От Ачинска той же непролазной тайгою раскольников погнали в сторону Енисея. Шли и ехали много дней, покуда не уткнулись в кремнистые берега. На правобережье возвышались угрюмые скалы, омываемые устьем Тубы.
Вода в Енисее ревучая, студеная. Берега сумрачные, лохматые.
– Матушки свет, не Волга, чать, а воды-то сколь гонит! Кто бы ведал, братья, што есть на свете такая река, как Енисей сибирский!
Долго переправлялись па правый берег на счаленных лодках, потом передохнули и подались дальше левобережьем быстротечной Тубы. В три дня дошли до богатого хлебосольного села Курагино, и тогда уже отправились ходоки с Ларивоном искать в тайге единоверцев, которых еще старец Филарет посылал облюбовывать место.
Не отыскали единоверцев. У кого ни спрашивали – ни слухом ни духом! Куда же они делись, одиннадцать мужиков? Говорили же Мокей с Пасхой-Брюхом, что они отыскали поселение в предгорной глухомани по Амылу. А где оно, то поселение? Ищи! Мыкался Ларивон с тремя мужиками из деревни в деревню и ни с чем вернулся в Курагино. А тут становой пристав насел: убирайтесь из православной волости, чтоб духу вашего не было!
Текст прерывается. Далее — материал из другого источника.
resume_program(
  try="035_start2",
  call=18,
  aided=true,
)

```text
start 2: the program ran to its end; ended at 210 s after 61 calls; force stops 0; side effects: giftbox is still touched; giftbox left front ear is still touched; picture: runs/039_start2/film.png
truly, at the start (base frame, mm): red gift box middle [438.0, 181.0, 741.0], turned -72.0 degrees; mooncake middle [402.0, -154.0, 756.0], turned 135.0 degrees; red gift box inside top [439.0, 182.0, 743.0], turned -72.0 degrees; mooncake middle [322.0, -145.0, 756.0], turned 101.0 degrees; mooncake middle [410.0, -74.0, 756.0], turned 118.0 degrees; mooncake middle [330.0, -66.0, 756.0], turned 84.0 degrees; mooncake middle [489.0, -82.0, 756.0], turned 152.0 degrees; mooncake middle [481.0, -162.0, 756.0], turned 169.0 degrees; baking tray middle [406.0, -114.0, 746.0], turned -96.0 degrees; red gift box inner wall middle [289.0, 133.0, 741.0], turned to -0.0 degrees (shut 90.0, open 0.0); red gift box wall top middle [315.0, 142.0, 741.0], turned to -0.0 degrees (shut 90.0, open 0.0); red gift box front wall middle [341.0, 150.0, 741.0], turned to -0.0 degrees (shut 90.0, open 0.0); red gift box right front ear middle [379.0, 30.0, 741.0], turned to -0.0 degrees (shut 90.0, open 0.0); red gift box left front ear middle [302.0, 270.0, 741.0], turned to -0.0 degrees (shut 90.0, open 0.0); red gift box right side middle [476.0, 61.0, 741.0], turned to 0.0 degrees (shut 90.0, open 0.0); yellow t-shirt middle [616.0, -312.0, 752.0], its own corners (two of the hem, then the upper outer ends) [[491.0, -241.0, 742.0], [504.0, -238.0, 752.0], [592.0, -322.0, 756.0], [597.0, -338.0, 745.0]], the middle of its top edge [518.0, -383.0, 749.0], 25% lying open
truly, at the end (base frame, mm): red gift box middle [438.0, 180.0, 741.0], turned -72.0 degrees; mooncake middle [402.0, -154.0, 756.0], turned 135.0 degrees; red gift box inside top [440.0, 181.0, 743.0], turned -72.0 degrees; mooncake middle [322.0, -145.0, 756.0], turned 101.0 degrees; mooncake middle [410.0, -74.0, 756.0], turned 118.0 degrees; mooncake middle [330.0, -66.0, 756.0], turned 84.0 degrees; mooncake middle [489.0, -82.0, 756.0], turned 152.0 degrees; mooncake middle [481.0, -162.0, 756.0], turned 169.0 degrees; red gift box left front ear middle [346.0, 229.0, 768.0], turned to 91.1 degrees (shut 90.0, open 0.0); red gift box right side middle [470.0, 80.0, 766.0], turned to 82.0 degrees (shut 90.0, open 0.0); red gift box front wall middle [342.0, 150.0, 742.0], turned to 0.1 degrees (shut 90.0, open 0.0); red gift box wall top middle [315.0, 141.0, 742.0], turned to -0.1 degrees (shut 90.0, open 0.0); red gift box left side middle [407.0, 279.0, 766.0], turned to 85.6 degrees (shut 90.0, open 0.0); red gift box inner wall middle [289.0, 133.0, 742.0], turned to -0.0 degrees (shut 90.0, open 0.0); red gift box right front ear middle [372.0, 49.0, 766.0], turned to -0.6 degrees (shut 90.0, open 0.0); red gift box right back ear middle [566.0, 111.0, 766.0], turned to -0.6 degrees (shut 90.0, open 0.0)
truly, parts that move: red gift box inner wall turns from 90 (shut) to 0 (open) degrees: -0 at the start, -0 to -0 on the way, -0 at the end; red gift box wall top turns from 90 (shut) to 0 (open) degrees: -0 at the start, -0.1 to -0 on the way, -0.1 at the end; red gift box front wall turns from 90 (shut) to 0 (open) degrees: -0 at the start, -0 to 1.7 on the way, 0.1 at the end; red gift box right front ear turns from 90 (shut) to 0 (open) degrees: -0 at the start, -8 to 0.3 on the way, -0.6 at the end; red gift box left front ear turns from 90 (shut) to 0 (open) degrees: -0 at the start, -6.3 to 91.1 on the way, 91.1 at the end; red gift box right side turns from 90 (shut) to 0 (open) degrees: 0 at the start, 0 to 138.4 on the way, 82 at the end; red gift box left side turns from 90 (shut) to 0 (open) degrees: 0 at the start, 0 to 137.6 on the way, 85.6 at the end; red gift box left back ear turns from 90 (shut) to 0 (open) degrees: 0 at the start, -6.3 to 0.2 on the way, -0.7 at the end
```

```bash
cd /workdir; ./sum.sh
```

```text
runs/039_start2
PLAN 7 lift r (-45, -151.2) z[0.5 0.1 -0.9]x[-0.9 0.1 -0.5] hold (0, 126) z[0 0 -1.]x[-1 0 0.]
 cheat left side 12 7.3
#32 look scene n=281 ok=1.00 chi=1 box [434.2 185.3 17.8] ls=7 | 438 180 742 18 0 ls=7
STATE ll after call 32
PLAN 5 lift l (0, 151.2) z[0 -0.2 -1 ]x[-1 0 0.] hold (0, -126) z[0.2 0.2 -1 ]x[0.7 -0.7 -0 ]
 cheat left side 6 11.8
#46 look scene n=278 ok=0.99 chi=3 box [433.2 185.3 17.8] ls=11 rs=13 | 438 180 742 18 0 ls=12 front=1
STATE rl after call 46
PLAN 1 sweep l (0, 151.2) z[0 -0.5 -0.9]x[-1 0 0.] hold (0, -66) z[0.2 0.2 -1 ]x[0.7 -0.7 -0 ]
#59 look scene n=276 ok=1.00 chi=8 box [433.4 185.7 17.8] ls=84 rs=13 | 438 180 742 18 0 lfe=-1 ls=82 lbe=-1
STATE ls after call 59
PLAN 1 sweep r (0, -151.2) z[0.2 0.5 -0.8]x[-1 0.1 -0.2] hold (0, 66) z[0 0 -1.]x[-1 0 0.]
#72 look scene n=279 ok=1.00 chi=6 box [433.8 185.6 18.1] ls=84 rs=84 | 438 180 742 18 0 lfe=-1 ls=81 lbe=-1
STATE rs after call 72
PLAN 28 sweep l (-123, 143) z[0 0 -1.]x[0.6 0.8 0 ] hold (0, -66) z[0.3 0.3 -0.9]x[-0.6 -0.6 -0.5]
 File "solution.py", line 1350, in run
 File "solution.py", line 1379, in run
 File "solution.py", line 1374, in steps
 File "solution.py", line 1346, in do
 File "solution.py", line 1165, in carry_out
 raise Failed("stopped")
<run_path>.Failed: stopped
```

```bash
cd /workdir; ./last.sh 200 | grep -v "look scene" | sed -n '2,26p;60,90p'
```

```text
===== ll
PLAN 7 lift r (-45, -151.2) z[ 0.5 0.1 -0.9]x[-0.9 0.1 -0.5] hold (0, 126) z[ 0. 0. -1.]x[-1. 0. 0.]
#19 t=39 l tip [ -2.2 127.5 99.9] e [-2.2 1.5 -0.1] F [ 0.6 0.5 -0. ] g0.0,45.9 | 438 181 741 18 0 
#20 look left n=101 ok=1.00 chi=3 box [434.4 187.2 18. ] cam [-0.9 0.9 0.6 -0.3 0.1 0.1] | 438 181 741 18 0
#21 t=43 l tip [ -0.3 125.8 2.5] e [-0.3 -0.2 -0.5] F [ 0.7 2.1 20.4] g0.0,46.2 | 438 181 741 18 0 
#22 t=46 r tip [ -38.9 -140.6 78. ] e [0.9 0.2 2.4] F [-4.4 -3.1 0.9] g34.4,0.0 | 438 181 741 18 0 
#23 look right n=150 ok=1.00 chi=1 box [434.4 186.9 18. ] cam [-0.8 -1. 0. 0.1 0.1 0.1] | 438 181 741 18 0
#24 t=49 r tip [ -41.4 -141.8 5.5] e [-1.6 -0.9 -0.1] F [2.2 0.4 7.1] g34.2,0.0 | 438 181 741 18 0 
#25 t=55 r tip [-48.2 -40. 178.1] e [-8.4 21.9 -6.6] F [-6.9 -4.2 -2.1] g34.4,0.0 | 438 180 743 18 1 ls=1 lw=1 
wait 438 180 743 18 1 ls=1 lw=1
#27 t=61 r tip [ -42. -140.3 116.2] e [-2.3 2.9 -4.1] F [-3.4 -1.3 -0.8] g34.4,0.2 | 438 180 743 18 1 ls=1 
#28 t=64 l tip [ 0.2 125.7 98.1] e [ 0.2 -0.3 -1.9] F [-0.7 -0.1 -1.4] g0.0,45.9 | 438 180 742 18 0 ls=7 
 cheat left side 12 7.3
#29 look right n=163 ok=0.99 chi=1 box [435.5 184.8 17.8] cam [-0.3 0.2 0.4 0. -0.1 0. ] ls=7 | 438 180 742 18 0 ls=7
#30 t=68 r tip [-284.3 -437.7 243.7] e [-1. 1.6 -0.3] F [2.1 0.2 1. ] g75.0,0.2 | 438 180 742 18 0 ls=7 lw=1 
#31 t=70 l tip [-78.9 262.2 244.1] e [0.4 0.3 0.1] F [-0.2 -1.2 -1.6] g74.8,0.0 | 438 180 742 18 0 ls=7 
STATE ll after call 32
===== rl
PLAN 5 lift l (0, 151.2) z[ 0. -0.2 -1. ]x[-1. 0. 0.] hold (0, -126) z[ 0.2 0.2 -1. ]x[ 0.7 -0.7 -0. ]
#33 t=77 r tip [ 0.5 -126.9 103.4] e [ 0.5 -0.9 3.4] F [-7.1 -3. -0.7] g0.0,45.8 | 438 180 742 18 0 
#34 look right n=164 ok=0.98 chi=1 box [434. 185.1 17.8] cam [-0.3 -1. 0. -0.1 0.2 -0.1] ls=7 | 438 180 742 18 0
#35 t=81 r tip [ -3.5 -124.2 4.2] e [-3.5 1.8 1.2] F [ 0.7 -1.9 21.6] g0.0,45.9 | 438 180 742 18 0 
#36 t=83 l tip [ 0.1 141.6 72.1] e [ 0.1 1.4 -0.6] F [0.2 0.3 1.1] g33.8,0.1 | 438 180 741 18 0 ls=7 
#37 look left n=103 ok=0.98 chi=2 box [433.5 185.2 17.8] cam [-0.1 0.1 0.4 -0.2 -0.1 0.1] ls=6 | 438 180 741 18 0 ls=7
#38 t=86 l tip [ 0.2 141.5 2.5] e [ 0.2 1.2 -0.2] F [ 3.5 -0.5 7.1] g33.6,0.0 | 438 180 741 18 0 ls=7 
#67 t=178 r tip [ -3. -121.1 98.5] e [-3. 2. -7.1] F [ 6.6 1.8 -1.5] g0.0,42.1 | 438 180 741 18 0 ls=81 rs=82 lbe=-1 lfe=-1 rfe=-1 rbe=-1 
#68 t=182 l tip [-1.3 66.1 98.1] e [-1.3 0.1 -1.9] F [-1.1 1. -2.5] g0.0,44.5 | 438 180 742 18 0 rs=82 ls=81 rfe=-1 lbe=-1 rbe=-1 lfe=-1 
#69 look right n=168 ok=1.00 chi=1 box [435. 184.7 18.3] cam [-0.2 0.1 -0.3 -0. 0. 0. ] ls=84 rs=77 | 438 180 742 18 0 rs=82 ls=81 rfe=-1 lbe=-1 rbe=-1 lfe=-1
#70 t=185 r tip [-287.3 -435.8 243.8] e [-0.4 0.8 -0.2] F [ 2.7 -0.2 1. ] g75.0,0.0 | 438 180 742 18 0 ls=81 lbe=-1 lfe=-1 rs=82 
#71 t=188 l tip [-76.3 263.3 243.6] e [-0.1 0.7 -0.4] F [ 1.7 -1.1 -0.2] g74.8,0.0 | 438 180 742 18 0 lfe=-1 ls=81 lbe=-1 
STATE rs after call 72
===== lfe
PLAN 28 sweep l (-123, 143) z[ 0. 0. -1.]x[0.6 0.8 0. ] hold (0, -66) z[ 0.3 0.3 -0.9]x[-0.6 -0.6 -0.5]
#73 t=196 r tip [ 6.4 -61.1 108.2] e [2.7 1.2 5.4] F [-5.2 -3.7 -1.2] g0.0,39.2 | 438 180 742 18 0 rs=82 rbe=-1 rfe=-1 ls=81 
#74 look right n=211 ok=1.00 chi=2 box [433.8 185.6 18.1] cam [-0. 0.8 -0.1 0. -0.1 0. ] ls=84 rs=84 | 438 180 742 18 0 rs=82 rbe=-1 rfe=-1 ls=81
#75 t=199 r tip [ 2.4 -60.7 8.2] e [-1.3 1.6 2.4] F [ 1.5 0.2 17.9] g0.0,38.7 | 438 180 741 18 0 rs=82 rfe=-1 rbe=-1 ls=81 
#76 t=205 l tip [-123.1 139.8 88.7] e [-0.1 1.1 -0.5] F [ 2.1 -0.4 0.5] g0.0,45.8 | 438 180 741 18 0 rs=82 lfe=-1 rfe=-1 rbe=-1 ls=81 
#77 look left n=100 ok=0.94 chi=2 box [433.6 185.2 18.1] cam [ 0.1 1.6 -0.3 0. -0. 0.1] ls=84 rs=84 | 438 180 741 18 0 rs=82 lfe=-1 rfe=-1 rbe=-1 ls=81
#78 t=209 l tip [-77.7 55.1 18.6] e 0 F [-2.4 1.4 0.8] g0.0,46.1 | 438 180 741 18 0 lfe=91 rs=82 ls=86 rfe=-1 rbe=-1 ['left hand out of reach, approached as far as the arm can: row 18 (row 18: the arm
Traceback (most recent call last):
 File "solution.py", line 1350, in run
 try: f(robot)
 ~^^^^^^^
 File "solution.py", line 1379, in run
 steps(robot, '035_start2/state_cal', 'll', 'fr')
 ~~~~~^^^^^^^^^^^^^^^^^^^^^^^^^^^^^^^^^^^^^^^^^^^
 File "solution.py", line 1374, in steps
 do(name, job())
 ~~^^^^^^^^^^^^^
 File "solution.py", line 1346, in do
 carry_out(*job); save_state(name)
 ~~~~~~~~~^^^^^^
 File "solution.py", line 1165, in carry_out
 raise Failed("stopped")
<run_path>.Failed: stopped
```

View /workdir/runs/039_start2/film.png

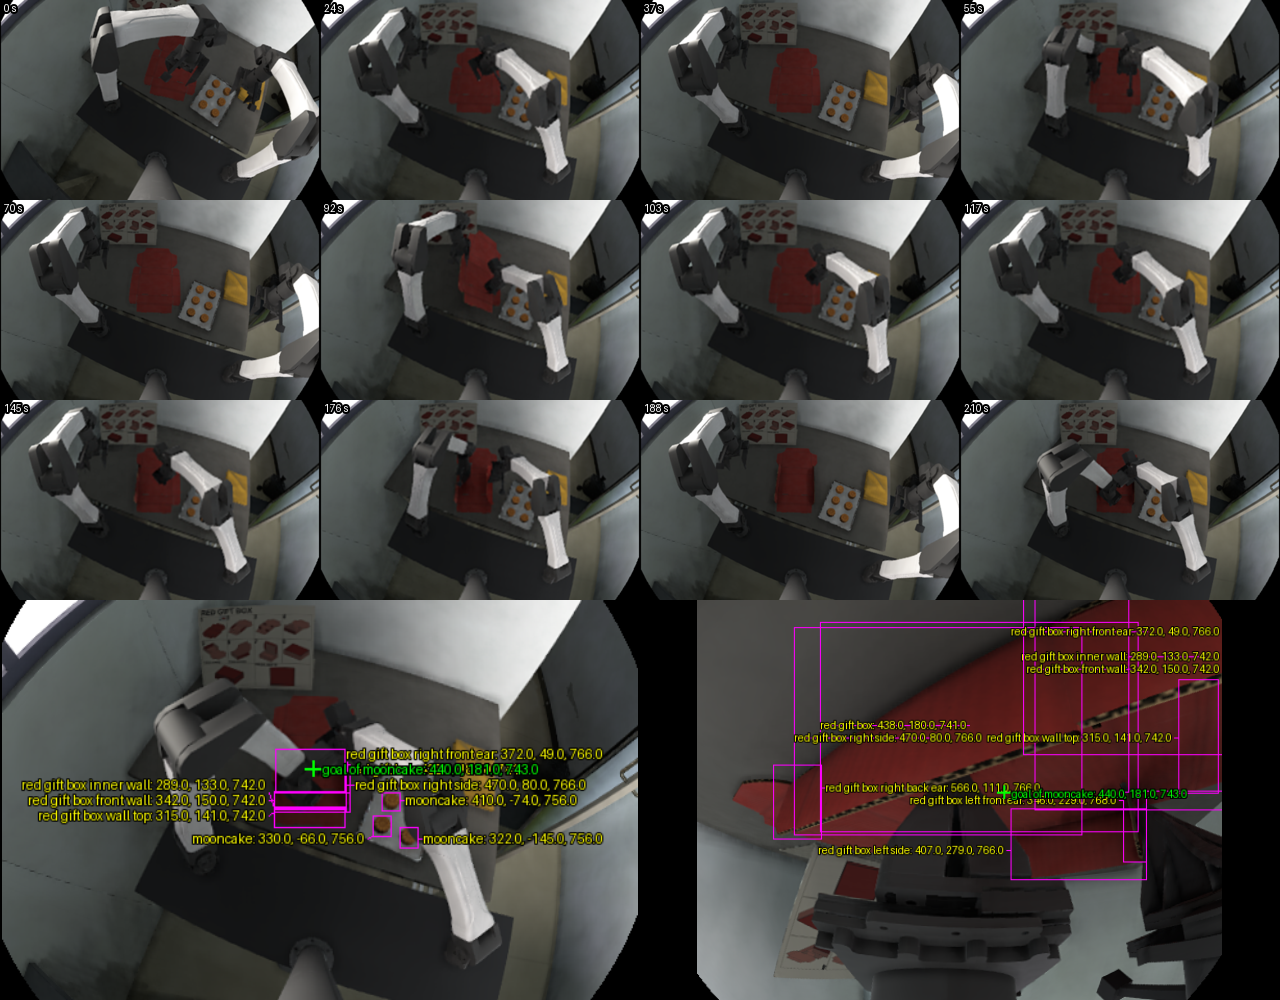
Далеко не ушли от Курагино. Уткнулись в такую нехоженность – пальца не просунешь. Валежник, гниль всякая, хвойный лес под самое небо, а кругом – звери. Сохатые, маралы, медведи, рыси, а белок – несчетное множество. Благо, зверь в вешнюю пору не лют. Встретится медведь аль сохатый и – в сторону.
На высокой горе Ларивон с мужиками наткнулись на избушечку одичалого человека, похожего на татарина, заросшего волосами, одетого в звериные шкуры. Думали, не лешак ли? Одичалый бормотал что-то, зверовато поглядывая на нежданных гостей. Тыча в сторону речушки у подножия горы, он часто повторял:
– Мал-Тат, Мал-Тат.
Поодаль, в зарослях плотного пихтача и ельника, бурлил в вешнем разливе Амыл.
С горы виднелась тайга на сотню верст. У подножия заприметили чистое место.
– Экая елань белая, – восхитился Ларивон. – Тут и жить будем, братия.
Гору прозвали Татар-горою. Поселение окрестили Белой Еланью.
Лесные прогалины вспахали сохами и засеяли на первый раз ячменем.
День и ночь стучали топоры. Валили столетние кедры, лиственницы, пихты и сосны, свозили их волоком к облюбованному месту, строили дома на веки вечные.
Ларивон ставил дом сыновьям возле поймы Малтата, на пригорке. Как и наказывал Мокей, дом строили пятистенный, с моленной горницей, со светелкой, с большой передней. Три года прилаживали бревно к бревну, и вышел дом на славу.
Шли годы. Тайга отступала все дальше…
КОРНИ И ЛИСТЬЯ
Сказание второе
А еще сказать ли тебе, старец, повесть? Блазновато, кажется, да было так.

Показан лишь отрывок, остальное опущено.